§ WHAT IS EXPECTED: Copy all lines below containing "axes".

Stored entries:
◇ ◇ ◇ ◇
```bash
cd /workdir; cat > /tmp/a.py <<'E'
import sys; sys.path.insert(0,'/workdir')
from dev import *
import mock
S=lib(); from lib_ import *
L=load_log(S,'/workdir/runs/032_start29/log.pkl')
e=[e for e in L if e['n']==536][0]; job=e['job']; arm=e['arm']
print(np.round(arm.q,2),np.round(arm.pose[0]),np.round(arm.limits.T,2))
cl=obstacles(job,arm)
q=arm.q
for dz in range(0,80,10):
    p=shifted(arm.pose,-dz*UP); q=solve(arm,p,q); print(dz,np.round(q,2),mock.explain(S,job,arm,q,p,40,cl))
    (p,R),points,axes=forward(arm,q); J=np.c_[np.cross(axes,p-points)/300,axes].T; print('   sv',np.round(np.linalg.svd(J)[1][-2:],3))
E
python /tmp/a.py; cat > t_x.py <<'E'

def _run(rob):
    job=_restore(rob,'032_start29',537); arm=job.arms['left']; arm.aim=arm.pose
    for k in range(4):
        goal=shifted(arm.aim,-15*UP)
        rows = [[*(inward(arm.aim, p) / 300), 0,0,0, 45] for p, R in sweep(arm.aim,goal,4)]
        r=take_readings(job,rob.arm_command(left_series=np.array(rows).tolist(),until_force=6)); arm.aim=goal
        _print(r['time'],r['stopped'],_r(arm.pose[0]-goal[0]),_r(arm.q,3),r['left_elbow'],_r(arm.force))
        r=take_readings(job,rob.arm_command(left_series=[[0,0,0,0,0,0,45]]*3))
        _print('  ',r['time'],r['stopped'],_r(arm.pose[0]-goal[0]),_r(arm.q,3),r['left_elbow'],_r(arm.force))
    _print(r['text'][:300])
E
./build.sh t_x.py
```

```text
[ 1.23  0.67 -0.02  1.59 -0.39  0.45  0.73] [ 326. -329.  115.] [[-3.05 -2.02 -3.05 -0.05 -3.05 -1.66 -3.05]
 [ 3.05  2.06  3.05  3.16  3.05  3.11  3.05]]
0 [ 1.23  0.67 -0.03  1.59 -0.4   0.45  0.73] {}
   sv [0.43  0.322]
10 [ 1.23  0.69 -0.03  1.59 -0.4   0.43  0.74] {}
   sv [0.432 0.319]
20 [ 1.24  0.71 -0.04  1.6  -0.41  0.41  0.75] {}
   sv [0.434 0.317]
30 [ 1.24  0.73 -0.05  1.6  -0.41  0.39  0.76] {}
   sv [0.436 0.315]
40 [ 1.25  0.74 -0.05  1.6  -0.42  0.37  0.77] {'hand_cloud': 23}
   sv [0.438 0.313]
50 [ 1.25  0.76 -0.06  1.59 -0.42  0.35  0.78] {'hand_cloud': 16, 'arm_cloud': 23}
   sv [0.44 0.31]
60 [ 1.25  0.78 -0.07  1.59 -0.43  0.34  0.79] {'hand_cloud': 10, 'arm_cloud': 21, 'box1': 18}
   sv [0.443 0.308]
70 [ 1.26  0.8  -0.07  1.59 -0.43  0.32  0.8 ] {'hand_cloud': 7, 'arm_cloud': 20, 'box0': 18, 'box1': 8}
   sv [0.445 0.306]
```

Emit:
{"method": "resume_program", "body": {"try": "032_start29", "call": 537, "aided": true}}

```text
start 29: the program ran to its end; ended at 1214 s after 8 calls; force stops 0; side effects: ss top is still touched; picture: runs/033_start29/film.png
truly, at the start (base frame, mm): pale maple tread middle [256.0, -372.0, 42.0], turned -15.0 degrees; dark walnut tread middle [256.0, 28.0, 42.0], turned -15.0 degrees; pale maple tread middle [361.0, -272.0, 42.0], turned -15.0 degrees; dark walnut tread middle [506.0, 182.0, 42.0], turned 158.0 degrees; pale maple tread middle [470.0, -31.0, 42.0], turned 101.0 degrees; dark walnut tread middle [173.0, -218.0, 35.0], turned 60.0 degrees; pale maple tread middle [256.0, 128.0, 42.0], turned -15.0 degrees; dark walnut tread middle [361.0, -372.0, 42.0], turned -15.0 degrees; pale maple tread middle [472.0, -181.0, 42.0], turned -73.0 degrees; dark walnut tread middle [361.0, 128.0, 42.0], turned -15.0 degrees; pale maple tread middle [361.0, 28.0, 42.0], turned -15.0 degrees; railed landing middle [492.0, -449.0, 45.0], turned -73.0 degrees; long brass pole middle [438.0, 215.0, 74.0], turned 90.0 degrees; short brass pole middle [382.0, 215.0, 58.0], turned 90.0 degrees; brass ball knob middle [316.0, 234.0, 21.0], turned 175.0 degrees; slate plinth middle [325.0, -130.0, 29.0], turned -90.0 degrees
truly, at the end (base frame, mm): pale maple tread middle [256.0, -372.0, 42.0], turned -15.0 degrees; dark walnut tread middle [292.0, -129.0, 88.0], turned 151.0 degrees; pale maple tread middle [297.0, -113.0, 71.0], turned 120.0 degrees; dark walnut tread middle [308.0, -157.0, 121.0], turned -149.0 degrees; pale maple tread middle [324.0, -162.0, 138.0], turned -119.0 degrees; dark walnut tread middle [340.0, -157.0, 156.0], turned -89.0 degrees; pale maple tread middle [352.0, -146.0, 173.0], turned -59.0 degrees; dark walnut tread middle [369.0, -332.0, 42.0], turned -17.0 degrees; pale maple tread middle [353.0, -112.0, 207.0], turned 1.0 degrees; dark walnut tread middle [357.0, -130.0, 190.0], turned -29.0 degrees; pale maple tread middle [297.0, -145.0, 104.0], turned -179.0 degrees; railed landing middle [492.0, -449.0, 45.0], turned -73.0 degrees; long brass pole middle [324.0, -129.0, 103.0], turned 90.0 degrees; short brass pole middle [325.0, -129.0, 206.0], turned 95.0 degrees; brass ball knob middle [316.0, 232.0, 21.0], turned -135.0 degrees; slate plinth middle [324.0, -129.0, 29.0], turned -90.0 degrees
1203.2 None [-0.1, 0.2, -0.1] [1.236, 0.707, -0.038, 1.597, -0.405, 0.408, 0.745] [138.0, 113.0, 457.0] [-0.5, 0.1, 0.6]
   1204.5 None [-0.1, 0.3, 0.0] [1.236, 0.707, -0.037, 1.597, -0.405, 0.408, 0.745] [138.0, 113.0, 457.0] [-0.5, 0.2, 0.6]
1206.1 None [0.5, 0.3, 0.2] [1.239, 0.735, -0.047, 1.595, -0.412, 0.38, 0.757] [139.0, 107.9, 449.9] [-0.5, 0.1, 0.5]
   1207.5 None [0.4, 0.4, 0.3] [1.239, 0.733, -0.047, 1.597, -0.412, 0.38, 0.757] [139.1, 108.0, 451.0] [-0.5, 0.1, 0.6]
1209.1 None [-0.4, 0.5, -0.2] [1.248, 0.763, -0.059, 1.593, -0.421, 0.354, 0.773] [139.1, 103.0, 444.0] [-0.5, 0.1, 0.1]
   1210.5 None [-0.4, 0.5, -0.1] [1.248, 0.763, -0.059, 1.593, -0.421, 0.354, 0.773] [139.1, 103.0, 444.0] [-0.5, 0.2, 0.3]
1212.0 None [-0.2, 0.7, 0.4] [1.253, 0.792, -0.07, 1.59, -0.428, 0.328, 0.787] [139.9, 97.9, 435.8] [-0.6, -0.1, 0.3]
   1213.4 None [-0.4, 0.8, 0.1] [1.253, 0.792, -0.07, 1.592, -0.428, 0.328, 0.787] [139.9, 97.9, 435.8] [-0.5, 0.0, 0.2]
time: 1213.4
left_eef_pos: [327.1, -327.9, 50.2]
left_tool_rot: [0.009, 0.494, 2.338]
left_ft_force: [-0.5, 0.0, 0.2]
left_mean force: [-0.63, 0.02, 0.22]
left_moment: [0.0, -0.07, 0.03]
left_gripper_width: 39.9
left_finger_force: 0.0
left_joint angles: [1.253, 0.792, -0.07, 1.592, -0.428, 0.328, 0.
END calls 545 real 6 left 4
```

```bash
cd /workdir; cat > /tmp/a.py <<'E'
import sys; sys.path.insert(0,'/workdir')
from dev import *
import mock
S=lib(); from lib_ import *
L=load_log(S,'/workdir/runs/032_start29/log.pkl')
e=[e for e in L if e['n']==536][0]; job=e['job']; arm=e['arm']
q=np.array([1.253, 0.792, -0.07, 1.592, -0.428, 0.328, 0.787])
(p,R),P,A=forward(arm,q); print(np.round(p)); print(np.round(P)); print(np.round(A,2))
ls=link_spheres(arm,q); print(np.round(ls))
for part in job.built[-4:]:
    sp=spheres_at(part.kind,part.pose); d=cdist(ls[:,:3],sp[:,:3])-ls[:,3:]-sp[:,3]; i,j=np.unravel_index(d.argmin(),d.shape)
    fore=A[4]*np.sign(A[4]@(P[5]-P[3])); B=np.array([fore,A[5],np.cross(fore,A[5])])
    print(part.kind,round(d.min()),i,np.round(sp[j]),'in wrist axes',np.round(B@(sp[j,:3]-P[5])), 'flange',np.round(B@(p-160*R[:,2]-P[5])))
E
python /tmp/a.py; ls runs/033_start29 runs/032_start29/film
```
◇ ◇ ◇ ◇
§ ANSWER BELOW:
    (p,R),points,axes=forward(arm,q); J=np.c_[np.cross(axes,p-points)/300,axes].T; print('   sv',np.round(np.linalg.svd(J)[1][-2:],3))
    print(part.kind,round(d.min()),i,np.round(sp[j]),'in wrist axes',np.round(B@(sp[j,:3]-P[5])), 'flange',np.round(B@(p-160*R[:,2]-P[5])))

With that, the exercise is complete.